Saturday, June 24, 2006

One of the fixtures of the golfing calendar at Les Dryades is a competition sponsored by the Chateau de Poinsouze, an upmarket caravan park popular with British and Dutch tourists. A number of happy campers come along with their clubs and join the regulars. The day culminates in an invitation to all participants to dinner at the chateau. For one reason or another I haven’t made it to the dinner in previous years. This year there was no reason why I shouldn’t go and since I happened to be playing with the son of the sponsor there was an extra incentive.

I’m very glad I did. Al fresco dining bowled me over when I made my first trip to the continent way back. I was used to Sunday school picnics in local parks, sandy sandwiches on the shores of Fife and chewing damper (a peculiarly indigestible mixture of flour and water) around boy scout campfires in Highland glens. These undeniably outdoor eating experiences had not prepared me for filling the afternoon with a leisurely lunch, a proper lunch, at a table, a proper table, in a sunny garden on the shores of Lake Geneva where apricots could be plucked from the branches above one’s head. A lunch at which our hosts, prelates of some persuasion or other, made sure that the wine flowed freely even in this impressionable sixteen year old’s direction.

No prelates at the chateau but buckets of wine and a very fine meal in a beautiful courtyard setting. I count myself as a local so once the preliminary socialising was over I left the Brits to their own devices and sat down with the French. At my table was Philipe. He’s a baker and pattissier and supplied the yummy fruit tart pudding. From time to time his wife minds the shop on a Sunday morning while he and his daughters play golf. There was Lucien, the dentist, and his wife Claudine who teaches maths. One of the topics of conversation was that worldwide dinner party favourite – the difference between men and women. According to Claudine boys tend to geometry whereas girls favour analysis and this illustrates some fundamental difference or other. It was generally agreed that women have no trouble understanding men but not vice versa. Lucien told a long but quite amusing joke in support of that thesis. Fortunately I understood the punch line. Claude, an insurance man and the organiser of our competitions harangued me about adding some Scottish flavour to a future competition but when I tried to pin down what he wanted a few days later it seemed that his idea had disappeared with the last of the evening’s wine. There was Kévin, our hefty young golf pro who tells a story well and delights in recounting the wonders and oddities of his golfing experiences including a trip to Scotland. Then Jacques, a retired oil something or other and his wife Claudine. She took up golf because she was fed up being a golf widow and turned out to a slightly better player than him. She’s not currently playing because she’s undergoing chemotherapy. I don’t know what particular cancer she has. From her behaviour in social situations you wouldn’t dream there was a cloud in her sky.
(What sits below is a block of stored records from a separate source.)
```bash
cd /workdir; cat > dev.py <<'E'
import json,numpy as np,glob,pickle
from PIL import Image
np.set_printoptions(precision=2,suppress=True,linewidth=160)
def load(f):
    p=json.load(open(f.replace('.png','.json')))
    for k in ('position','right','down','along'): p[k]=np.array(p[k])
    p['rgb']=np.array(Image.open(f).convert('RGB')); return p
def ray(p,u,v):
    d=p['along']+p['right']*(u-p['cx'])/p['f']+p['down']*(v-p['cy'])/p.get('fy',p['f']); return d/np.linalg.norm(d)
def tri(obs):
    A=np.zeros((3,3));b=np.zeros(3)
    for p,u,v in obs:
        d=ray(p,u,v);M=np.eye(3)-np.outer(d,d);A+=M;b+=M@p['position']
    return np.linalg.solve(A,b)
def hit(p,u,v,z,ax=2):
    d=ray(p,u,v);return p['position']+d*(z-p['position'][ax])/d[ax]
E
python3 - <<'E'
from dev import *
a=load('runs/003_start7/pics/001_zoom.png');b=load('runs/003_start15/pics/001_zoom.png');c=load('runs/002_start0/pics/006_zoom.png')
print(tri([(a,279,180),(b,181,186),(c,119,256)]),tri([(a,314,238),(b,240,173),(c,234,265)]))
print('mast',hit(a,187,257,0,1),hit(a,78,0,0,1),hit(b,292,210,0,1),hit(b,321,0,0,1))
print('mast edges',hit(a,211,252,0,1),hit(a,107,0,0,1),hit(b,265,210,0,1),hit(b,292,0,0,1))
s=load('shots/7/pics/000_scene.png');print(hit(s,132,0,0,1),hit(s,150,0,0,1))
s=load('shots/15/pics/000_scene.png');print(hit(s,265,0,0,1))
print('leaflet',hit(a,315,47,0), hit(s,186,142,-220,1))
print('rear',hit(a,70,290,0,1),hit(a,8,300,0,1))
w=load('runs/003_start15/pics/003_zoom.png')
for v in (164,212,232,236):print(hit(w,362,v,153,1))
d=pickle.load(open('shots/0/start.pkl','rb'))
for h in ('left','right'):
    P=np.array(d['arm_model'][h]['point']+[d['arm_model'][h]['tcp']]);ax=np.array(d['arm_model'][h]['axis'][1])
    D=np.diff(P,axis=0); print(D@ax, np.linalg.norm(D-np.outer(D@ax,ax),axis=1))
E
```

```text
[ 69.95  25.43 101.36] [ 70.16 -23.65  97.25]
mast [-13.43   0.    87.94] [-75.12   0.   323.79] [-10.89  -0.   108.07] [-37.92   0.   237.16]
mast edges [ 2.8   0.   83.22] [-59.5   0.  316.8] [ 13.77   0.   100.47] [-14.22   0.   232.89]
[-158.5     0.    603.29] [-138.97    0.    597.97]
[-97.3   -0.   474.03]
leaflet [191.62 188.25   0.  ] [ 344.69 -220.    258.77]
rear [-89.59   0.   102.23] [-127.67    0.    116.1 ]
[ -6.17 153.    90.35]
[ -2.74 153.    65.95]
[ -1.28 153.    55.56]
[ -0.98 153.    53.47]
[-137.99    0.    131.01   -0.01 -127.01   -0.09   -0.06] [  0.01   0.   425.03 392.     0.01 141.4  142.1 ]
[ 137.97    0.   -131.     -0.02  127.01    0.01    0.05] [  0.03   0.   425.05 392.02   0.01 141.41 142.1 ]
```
Jean, my particular golfing buddy was there. He’s a retired digital imaging fundi. He spent some time in Beith in his teens improving his English and has been a Scotophile ever since. He can manage a quite convincing “haw jimmy”. Hugues, the lad I had played with in the competition and his mum Claudine joined us intermittently. Could this be a record for the number of Claudines at one dinner table? She enjoined me to speak only English whenever I have occasion to play with Hugues, a request I will act on only when feeling particularly unselfish. I’m sure there were others because it was a big table but that damned wine seems to have dimmed my memory. Maybe Pierre and his fourth wife?